William Hearl, Immunomic Therapeutics: Using DNA Vaccines to Fight Cancer

7/14/17

William Hearl

By Henry Mortimer, Editor-at-Large

It may seem like science fiction to think that a drug designed to treat allergies induced by Japanese red cedar pollen may be a key ingredient in the fight against infectious diseases and even cancer. But the concept is nothing to sneeze at, says William Hearl, PhD.

“The antibody-as-a-drug business is absolutely booming,” says Hearl, founder and CEO of  Immunomic Therapeutics (ITI).


The Rockville, Md.-based firm develops DNA-based vaccines that have the potential to harness the body’s natural disease-fighting power. Hearl says the company’s flagship technology, the LAMP-Vax platform, could potentially enable effective vaccinations for a wide spectrum of diseases with unmet need.


“[Some] very challenging diseases out there have no good vaccine solutions,” says Hearl, who began shepherding the commercial development of LAMP technology, with the help of Dr. Tom August at Johns Hopkins University, in 2006. “We were trying to find a way to optimize how to take genetic information and turn it into antibody tools, and how to get the immune system to effectively respond.”

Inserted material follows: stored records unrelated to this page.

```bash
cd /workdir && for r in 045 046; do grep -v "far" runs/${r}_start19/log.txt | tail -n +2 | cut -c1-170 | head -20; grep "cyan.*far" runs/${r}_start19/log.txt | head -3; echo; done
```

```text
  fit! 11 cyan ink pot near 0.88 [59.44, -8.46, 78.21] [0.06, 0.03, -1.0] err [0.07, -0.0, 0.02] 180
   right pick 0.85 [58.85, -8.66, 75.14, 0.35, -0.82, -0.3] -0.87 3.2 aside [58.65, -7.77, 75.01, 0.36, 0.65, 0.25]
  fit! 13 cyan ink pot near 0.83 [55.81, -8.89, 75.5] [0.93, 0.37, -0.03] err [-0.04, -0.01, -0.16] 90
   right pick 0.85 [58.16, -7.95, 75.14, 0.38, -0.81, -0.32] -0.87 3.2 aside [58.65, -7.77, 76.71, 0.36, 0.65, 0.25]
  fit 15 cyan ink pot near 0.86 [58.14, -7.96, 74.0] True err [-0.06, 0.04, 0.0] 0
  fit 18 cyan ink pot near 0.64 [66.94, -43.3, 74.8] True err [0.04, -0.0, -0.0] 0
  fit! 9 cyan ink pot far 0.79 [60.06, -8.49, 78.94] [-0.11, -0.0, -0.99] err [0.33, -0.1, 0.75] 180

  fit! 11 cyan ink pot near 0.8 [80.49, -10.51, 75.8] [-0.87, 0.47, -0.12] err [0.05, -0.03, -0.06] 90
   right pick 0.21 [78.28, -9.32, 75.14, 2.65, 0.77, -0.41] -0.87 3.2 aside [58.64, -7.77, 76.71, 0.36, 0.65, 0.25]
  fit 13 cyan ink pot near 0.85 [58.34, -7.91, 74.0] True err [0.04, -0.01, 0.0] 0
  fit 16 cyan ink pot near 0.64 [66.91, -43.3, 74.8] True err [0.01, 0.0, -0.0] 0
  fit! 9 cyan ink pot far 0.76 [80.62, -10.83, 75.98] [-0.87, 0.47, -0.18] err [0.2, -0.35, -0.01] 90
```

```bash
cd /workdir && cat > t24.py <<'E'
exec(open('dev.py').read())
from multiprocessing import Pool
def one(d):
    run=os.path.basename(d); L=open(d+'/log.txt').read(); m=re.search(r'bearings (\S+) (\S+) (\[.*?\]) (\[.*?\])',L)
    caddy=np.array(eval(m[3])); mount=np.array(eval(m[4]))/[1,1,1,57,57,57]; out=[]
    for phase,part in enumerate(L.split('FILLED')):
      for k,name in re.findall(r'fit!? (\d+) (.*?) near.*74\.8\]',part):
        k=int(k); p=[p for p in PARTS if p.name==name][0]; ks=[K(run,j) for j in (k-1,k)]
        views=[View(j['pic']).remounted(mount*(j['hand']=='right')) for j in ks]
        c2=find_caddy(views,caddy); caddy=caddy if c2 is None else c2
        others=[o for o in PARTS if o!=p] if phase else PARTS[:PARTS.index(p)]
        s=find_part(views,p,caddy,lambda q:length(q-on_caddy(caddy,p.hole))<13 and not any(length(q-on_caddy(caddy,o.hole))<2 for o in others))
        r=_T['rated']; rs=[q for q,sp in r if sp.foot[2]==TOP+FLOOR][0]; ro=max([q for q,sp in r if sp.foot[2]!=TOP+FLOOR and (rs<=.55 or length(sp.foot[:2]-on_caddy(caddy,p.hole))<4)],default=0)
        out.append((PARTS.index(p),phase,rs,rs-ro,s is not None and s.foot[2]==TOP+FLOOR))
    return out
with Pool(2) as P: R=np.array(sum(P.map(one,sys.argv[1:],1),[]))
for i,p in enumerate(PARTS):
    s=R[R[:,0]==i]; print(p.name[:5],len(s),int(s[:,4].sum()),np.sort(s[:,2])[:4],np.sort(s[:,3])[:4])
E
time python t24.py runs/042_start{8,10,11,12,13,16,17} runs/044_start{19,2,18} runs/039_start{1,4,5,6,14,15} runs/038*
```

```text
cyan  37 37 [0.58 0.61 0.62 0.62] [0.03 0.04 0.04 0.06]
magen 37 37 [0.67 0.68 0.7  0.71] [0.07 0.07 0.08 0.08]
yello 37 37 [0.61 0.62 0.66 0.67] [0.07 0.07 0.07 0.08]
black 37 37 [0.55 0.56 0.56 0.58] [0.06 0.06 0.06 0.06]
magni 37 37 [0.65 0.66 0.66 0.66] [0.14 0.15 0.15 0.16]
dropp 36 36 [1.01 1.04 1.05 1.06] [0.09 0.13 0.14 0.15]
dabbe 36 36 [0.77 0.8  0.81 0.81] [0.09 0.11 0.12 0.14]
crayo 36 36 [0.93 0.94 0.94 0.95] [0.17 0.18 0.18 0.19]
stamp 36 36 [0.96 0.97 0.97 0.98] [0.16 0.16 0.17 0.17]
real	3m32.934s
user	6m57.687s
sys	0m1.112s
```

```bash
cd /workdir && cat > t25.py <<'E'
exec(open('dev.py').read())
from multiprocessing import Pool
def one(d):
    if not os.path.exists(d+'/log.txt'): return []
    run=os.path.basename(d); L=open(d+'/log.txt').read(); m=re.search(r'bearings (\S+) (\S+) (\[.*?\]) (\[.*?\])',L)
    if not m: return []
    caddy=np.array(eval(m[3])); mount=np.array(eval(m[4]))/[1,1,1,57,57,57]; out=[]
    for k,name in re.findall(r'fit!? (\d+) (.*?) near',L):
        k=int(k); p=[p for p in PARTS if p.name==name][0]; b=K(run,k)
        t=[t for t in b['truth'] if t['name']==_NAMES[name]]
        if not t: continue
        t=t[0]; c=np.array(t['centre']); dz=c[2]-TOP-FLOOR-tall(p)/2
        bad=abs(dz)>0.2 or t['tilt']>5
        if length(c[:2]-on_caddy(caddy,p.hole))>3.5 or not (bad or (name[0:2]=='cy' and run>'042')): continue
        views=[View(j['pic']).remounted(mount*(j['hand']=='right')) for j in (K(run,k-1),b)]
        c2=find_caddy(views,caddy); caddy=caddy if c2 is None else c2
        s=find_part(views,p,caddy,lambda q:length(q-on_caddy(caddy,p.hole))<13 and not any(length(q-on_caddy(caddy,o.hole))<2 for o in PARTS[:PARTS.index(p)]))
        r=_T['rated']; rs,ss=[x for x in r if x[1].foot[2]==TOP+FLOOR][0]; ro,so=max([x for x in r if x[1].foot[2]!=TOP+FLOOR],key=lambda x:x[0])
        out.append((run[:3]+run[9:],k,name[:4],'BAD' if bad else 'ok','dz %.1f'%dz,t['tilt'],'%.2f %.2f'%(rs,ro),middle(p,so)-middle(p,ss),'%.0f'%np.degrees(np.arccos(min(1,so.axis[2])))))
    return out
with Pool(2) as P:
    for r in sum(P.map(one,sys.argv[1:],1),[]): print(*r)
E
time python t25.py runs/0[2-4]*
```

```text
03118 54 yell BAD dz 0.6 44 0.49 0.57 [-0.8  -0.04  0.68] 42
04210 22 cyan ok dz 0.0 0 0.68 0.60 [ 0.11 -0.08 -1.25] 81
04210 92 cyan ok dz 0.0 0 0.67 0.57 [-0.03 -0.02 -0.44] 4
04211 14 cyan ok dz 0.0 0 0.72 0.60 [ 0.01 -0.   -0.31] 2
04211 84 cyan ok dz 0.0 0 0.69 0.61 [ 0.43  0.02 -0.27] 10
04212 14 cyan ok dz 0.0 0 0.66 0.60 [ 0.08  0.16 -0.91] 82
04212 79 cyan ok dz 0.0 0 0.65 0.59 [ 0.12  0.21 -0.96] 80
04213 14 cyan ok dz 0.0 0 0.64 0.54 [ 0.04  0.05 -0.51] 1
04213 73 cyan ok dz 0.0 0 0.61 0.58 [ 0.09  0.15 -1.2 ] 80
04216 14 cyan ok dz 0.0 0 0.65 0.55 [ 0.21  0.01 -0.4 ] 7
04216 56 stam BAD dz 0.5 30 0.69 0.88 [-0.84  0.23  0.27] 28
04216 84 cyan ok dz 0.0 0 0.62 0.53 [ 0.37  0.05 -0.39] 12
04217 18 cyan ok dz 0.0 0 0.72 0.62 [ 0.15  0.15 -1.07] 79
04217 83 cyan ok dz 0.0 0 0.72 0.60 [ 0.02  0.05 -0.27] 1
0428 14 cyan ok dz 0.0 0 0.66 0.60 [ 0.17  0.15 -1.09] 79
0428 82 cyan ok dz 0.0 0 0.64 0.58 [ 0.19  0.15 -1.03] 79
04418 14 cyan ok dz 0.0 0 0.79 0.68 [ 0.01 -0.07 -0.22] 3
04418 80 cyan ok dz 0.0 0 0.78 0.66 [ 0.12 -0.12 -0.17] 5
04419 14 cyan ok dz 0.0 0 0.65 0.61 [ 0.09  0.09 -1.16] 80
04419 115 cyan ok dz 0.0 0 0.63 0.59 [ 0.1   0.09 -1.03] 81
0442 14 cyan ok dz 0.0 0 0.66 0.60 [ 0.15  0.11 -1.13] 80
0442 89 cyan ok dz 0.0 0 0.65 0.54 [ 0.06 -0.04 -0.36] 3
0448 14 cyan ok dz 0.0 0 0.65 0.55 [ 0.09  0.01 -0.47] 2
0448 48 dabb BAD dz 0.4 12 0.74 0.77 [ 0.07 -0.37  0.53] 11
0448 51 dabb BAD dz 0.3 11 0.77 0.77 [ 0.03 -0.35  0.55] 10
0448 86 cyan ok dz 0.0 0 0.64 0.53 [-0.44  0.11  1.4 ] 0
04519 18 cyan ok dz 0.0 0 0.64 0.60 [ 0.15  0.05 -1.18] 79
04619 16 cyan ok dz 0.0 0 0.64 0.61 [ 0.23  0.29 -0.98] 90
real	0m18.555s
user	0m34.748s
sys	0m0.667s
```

The LAMP-Vax platform works by encoding the Lysosomal Associated Membrane Protein (LAMP), an endogenous protein in humans, to utilize the body’s natural biochemistry to develop a broad immune response, including antibody production, cytokine release and critical immunological memory.

The potential for success is exciting, says Hearl, whose extensive experience in intellectual property management and business development helped broker a sub-license of the LAMP technology to Geron Corporation within 30 days of initiating operations and subsequent license agreements, valued at over $300 million.

“We realized the opportunities in allergies represented our best chance to prove that LAMP worked in humans for not a huge amount of money but targeted a very substantial medical need and market opportunity,” he says.

In 2015, ITI entered into a licensing agreement with Astellas Pharma in Tokyo to explore the use of the LAMP-Vax platform to treat allergies induced by Japanese red cedar pollen, and is now focused on cancer immunotherapy. Last December, the U.S. Food and Drug Administration (FDA) granted Fast Track designation for ITI’s drug candidate ASP0892, a new DNA vaccine program based on the LAMP-Vax platform, for the mitigation of severe hypersensitivity reactions due to peanut allergy.

Hearl, who sits on the boards of both the Maryland Technology Council and Biohealth Innovations, believes collaboration extends well beyond the lab.

“We have a goal stated for the region that we will make Maryland a top-flight biotech center in the United States,” he says. “As I see it, we are bringing the right resources together to make Maryland a biotech hub that any part of the country would be envious of.”